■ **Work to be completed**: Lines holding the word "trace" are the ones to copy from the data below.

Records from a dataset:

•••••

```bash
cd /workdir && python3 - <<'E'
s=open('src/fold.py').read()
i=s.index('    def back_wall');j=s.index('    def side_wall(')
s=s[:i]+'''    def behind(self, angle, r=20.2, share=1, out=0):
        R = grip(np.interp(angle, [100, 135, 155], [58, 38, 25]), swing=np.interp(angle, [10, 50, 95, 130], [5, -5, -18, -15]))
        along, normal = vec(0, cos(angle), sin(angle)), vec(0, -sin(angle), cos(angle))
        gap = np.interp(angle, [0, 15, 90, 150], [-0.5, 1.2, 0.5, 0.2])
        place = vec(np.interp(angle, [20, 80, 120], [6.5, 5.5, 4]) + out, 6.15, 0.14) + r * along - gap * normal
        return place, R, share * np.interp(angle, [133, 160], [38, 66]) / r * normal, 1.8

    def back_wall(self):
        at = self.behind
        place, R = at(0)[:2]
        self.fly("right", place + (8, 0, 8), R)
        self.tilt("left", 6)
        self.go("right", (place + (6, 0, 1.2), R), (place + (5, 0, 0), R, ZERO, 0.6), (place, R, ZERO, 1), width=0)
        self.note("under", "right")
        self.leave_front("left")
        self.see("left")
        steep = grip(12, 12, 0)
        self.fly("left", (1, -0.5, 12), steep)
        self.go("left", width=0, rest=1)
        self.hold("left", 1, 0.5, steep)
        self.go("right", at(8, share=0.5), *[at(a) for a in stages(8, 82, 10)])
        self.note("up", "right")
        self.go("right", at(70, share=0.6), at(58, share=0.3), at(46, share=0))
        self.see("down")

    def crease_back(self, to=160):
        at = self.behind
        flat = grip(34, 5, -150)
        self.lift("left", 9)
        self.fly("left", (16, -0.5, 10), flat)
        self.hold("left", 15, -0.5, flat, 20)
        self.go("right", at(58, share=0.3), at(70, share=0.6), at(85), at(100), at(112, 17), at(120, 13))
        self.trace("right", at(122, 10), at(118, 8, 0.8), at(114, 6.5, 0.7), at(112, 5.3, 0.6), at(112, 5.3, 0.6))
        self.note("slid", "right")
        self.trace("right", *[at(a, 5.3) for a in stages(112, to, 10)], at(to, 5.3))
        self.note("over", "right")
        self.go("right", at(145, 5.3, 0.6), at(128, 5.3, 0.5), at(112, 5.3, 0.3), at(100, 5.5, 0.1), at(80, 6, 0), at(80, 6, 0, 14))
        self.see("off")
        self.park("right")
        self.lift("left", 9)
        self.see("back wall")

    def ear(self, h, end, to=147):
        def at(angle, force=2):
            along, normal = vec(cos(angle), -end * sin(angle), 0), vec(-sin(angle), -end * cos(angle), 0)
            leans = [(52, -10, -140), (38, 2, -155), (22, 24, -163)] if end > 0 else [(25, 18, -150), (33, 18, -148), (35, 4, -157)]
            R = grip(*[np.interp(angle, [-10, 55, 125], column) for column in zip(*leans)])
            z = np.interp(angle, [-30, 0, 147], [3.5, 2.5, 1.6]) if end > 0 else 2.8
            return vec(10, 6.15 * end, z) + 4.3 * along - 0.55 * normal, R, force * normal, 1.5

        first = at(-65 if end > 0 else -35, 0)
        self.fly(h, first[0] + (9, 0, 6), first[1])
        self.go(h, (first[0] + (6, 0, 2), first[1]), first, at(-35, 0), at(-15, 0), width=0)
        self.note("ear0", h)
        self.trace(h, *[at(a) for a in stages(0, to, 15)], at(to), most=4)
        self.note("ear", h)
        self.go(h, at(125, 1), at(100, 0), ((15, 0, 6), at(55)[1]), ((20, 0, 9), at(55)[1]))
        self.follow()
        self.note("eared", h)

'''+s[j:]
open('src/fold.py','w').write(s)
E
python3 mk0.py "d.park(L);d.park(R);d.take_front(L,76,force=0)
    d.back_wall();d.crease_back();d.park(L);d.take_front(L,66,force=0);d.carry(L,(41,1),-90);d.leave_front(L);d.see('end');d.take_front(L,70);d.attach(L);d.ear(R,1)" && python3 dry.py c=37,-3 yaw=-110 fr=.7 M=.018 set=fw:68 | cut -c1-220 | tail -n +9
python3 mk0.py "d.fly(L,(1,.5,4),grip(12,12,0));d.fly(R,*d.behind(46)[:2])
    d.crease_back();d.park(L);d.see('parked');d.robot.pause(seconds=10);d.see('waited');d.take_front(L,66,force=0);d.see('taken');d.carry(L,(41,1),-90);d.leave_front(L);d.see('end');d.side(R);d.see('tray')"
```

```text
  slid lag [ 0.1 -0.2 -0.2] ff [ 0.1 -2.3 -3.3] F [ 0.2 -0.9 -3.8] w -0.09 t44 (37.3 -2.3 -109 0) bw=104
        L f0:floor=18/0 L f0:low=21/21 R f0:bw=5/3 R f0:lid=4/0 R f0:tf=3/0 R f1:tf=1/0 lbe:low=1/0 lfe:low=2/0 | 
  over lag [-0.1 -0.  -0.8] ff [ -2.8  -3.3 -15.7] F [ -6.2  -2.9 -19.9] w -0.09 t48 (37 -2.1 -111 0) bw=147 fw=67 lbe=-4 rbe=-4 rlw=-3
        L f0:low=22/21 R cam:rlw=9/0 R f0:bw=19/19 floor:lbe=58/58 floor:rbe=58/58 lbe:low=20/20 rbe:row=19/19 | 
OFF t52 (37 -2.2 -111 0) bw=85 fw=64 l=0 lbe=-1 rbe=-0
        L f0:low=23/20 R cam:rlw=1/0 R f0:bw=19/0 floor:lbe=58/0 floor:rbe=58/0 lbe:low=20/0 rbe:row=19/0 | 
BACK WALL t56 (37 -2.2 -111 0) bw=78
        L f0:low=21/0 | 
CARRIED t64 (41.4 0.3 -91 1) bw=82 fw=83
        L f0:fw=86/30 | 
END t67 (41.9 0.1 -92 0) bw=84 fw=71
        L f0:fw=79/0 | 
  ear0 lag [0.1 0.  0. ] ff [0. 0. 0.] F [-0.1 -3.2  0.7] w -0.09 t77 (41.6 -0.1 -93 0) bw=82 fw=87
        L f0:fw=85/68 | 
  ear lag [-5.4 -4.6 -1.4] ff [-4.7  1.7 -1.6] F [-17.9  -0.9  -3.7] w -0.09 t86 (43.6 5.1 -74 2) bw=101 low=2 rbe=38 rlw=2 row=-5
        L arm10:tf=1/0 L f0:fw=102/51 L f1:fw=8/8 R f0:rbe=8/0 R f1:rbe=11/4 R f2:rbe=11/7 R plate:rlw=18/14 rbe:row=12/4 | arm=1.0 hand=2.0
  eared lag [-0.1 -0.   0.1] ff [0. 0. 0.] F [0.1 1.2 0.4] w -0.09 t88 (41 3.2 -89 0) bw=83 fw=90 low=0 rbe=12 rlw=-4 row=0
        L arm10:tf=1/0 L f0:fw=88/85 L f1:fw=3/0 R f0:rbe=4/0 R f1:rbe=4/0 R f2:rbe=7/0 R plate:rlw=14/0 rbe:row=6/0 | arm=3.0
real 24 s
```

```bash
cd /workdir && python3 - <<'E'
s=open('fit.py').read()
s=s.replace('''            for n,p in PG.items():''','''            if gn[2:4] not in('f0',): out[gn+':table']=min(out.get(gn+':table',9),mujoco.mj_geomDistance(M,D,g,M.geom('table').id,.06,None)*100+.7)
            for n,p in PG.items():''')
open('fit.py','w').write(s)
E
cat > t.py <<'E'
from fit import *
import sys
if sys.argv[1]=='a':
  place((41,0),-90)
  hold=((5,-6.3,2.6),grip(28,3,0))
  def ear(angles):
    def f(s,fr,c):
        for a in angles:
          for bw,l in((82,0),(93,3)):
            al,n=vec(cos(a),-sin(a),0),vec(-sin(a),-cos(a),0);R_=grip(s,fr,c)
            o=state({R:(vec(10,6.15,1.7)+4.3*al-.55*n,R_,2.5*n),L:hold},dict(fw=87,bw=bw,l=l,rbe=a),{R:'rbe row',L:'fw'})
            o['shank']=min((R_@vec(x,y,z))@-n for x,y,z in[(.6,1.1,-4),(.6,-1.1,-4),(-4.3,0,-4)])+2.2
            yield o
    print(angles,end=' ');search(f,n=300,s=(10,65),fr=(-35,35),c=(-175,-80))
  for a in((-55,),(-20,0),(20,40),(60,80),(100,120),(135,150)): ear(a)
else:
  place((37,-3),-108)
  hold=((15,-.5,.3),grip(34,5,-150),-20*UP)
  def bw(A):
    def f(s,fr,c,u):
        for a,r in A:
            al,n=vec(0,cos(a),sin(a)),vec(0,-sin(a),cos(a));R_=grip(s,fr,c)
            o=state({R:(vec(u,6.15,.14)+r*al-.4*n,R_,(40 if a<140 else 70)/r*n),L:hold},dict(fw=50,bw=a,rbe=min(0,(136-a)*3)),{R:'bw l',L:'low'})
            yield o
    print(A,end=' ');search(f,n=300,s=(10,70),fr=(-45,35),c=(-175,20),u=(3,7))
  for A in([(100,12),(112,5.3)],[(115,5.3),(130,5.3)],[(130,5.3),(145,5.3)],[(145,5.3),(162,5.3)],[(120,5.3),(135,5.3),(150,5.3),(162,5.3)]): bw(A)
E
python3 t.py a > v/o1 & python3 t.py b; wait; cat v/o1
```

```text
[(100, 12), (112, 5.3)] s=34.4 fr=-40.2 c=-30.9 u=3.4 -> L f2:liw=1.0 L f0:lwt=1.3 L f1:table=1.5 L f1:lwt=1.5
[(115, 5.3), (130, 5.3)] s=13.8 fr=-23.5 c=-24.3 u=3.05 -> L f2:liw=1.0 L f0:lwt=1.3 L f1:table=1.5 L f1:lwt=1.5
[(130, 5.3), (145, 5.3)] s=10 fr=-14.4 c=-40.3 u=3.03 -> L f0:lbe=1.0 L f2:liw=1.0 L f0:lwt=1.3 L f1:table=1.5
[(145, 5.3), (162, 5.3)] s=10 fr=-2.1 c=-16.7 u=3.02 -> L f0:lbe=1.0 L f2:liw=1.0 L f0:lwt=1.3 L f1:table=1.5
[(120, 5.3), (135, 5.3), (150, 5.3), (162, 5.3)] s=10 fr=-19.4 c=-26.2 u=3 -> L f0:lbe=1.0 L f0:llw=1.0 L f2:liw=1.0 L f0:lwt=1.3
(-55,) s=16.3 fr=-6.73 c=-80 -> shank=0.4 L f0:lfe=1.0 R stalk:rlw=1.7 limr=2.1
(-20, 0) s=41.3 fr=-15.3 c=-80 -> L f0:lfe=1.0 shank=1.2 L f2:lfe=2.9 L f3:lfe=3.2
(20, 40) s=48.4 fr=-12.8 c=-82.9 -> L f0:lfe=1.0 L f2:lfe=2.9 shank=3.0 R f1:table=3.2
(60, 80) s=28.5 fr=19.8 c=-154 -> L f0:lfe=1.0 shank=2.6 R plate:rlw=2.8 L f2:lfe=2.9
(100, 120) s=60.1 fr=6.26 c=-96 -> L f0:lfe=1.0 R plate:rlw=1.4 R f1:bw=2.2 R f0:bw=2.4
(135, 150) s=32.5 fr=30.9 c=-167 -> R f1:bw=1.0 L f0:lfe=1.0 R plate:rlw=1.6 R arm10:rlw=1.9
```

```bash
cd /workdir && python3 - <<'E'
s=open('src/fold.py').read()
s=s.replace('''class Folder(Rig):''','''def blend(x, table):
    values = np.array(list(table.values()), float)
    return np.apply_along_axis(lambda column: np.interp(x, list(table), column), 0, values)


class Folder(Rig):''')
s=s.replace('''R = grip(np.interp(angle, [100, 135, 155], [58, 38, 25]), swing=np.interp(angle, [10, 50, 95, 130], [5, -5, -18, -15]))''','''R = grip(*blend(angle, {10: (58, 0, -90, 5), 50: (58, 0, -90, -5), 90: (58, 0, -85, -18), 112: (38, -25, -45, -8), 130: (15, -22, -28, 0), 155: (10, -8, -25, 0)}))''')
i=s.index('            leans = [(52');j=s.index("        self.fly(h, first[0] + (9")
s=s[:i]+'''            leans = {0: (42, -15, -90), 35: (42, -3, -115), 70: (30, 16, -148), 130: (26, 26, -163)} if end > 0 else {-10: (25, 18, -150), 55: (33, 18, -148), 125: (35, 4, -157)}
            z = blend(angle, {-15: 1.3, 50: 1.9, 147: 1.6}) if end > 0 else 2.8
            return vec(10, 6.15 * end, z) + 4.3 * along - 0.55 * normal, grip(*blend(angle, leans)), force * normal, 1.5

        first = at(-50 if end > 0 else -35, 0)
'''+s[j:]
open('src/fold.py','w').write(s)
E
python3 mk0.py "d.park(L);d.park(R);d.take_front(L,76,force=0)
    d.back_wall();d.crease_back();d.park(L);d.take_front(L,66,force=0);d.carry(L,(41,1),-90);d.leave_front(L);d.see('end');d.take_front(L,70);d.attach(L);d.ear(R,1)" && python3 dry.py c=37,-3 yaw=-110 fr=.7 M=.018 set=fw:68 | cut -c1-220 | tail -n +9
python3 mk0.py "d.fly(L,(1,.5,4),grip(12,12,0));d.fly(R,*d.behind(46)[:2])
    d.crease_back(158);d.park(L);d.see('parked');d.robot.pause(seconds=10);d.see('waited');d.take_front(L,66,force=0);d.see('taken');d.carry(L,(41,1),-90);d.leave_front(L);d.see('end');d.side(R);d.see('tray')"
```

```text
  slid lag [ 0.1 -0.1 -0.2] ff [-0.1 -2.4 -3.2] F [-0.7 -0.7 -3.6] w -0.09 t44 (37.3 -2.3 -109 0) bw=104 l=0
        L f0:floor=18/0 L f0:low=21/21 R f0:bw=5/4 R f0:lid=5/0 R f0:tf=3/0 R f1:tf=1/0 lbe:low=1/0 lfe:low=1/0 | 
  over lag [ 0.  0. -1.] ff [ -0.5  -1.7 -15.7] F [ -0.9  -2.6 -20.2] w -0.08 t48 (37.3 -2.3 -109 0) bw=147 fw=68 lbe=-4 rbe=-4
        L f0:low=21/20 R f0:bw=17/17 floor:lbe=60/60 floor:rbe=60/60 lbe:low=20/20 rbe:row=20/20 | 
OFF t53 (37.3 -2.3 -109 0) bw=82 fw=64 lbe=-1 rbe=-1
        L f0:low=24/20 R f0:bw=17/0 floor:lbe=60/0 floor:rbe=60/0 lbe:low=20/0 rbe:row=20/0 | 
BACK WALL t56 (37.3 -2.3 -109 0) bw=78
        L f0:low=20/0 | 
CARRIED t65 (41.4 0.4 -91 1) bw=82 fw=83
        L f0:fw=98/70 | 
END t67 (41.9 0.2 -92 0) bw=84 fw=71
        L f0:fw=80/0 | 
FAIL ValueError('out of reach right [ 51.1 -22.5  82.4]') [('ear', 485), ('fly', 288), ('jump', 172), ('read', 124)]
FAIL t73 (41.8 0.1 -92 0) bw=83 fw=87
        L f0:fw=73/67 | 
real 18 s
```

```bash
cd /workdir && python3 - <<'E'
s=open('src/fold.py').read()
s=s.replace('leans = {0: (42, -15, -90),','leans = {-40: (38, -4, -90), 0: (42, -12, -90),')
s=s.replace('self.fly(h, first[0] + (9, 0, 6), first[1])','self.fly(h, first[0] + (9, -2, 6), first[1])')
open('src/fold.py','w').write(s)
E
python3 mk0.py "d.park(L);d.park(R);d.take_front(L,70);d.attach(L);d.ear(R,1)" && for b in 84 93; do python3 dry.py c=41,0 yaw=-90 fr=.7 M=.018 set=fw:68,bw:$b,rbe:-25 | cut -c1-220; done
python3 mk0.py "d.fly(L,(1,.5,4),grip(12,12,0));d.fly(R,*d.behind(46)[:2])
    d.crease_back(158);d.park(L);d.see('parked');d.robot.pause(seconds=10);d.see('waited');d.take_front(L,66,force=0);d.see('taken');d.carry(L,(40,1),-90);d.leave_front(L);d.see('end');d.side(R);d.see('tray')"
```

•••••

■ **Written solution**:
        self.trace("right", at(122, 10), at(118, 8, 0.8), at(114, 6.5, 0.7), at(112, 5.3, 0.6), at(112, 5.3, 0.6))
        self.trace("right", *[at(a, 5.3) for a in stages(112, to, 10)], at(to, 5.3))
        self.trace(h, *[at(a) for a in stages(0, to, 15)], at(to), most=4)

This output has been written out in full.